Keputusan tersebut tertuang dalam Surat Keputusan Kapolda Sulawesi Tengah Nomor: Kep/2/I/2026/Khirdin tanggal 30 Januari 2026 tentang Pemberhentian Tidak Dengan Hormat dari Dinas Polri, serta Surat Keputusan Kapolda Sulteng Nomor: Kep/3/I/2026/Khirdin tanggal 30 Januari 2026.
Kabidhumas Polda Sulteng Kombes Pol Djoko Wienartono menyampaikan, sanksi PTDH dijatuhkan karena para personel tidak dapat lagi menerima pembinaan.
“Tindakan tegas berupa PTDH dari dinas Polri dijatuhkan karena yang bersangkutan sudah tidak dapat lagi dilakukan pembinaan,” kata Kombes Pol Djoko Wienartono, Sabtu (31/1/2026).
Baca juga: Sembunyikan 1 Kg Sabu di Dasbor Motor, Warga Palu Diciduk Ditresnarkoba Polda Sulteng
Ia menjelaskan, 34 personel Polda Sulteng diberhentikan tidak dengan hormat dari dinas Polri setelah melalui proses pemeriksaan dan sidang kode etik profesi Polri.
“Pelanggaran kode etik Polri yang dilakukan tergolong berat, sehingga pimpinan harus mengambil tindakan tegas,” ungkapnya.
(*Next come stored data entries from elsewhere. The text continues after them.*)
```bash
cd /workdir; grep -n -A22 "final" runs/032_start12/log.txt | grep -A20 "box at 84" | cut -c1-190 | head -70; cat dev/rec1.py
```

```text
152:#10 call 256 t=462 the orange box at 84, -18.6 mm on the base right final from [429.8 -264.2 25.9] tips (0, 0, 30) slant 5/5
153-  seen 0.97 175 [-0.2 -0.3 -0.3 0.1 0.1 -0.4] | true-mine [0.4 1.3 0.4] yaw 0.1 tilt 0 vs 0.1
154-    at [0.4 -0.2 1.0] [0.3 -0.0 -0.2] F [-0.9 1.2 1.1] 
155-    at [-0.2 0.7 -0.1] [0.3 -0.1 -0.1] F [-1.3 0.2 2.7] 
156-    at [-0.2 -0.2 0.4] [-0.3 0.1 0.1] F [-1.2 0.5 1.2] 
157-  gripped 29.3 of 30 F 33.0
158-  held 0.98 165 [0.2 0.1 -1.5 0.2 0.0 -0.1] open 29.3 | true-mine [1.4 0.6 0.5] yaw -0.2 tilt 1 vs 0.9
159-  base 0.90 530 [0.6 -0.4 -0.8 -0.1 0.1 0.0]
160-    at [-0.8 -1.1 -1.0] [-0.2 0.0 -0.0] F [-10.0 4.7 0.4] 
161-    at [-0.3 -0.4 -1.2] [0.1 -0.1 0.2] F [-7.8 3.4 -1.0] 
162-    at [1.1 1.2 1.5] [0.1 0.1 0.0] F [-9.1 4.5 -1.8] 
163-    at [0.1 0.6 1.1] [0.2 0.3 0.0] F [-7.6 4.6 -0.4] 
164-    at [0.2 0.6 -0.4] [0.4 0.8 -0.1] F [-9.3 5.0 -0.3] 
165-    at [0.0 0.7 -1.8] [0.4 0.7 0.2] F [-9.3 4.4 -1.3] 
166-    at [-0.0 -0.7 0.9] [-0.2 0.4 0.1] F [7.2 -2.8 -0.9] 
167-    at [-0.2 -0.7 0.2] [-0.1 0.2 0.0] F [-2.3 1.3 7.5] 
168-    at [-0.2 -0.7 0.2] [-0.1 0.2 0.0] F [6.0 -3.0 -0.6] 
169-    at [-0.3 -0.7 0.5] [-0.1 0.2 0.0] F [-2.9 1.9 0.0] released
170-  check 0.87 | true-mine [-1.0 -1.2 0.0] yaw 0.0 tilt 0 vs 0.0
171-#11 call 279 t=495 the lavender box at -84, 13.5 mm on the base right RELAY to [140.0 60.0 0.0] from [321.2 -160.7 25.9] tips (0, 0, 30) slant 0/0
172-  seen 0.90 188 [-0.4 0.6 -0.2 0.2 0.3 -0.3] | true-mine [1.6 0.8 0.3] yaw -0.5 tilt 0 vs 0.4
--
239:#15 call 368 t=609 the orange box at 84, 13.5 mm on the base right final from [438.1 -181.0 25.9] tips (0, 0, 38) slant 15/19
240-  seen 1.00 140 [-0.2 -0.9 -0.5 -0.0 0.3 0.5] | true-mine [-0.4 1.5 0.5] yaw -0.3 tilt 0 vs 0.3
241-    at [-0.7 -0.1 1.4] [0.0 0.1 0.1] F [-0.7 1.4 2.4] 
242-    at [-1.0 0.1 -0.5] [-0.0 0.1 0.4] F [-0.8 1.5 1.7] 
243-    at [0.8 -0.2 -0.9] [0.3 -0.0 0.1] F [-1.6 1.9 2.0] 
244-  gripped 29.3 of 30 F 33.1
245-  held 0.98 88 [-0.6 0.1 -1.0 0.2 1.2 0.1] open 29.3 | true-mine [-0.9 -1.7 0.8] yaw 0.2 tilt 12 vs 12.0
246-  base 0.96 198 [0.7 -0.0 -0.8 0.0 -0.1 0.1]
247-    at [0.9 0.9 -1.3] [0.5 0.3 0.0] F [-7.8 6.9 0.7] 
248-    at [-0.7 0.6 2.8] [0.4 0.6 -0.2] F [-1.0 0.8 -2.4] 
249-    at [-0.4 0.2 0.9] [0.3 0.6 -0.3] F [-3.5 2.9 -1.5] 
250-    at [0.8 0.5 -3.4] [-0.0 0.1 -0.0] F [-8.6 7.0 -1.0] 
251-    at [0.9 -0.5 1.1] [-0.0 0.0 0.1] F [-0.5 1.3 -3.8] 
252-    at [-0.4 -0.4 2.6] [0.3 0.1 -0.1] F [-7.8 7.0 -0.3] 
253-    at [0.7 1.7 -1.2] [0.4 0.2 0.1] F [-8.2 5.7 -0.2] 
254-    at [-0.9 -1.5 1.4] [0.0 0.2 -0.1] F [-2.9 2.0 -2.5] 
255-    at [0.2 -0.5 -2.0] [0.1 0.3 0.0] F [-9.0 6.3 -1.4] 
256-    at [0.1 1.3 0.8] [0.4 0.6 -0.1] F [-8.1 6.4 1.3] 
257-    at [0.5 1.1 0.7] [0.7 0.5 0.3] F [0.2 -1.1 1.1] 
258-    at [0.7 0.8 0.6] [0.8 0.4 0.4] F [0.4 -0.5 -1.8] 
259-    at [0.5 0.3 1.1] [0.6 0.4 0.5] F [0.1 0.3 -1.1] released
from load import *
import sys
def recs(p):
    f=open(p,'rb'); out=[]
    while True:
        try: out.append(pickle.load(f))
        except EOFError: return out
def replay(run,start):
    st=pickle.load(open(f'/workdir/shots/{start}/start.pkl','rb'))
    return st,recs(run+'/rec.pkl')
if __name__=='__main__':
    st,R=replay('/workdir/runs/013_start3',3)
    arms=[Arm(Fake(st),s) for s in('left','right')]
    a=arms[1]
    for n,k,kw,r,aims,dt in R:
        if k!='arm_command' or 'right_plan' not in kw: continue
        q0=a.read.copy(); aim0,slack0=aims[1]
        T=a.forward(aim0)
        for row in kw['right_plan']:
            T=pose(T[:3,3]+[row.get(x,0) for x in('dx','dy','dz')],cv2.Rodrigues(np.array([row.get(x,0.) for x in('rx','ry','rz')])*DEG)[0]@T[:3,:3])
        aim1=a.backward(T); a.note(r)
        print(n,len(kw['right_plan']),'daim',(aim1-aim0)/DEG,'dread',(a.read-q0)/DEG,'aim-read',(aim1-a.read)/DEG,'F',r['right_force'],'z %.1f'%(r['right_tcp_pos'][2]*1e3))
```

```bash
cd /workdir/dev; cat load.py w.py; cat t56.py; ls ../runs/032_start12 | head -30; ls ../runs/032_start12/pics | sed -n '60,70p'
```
Keputusan tersebut merupakan bentuk komitmen Polda Sulteng dalam menegakkan disiplin serta menjaga marwah dan profesionalisme institusi kepolisian.
Kapolda Sulteng menegaskan bahwa pemberian sanksi PTDH dilakukan sesuai dengan ketentuan hukum dan peraturan yang berlaku di lingkungan Polri.
Baca juga: Tak Diberi Rokok, Pria 31 Tahun di Buol Sulteng Habisi Nyawa Ridwan Kotae
Pelanggaran yang dilakukan para personel tersebut dinilai telah mencederai nama baik institusi serta tidak sejalan dengan nilai-nilai Tribrata dan Catur Prasetya sebagai pedoman hidup dan etika profesi anggota Polri.
“Pemberian sanksi PTDH ini adalah langkah tegas dan konsekuen. Tidak ada toleransi bagi anggota Polri yang melakukan pelanggaran berat karena dapat merusak kepercayaan masyarakat terhadap institusi kepolisian,” tegas Kapolda Sulteng.
Polda Sulteng juga terus mengingatkan seluruh personel agar senantiasa menjalankan tugas dengan penuh tanggung jawab, menjunjung tinggi etika profesi, serta mematuhi aturan hukum yang berlaku.
Berdasarkan standar profesi, tindakan dikategorikan sebagai pelanggaran berat dalam Polri jika memenuhi kriteria berikut:
- Sengaja & Kepentingan Pribadi: Dilakukan dengan niat sengaja untuk keuntungan pribadi/pihak lain.
- Pemufakatan Jahat: Adanya konspirasi atau perencanaan kejahatan.
- Perhatian Publik: Kasus menjadi sorotan masyarakat luas dan merusak citra Polri.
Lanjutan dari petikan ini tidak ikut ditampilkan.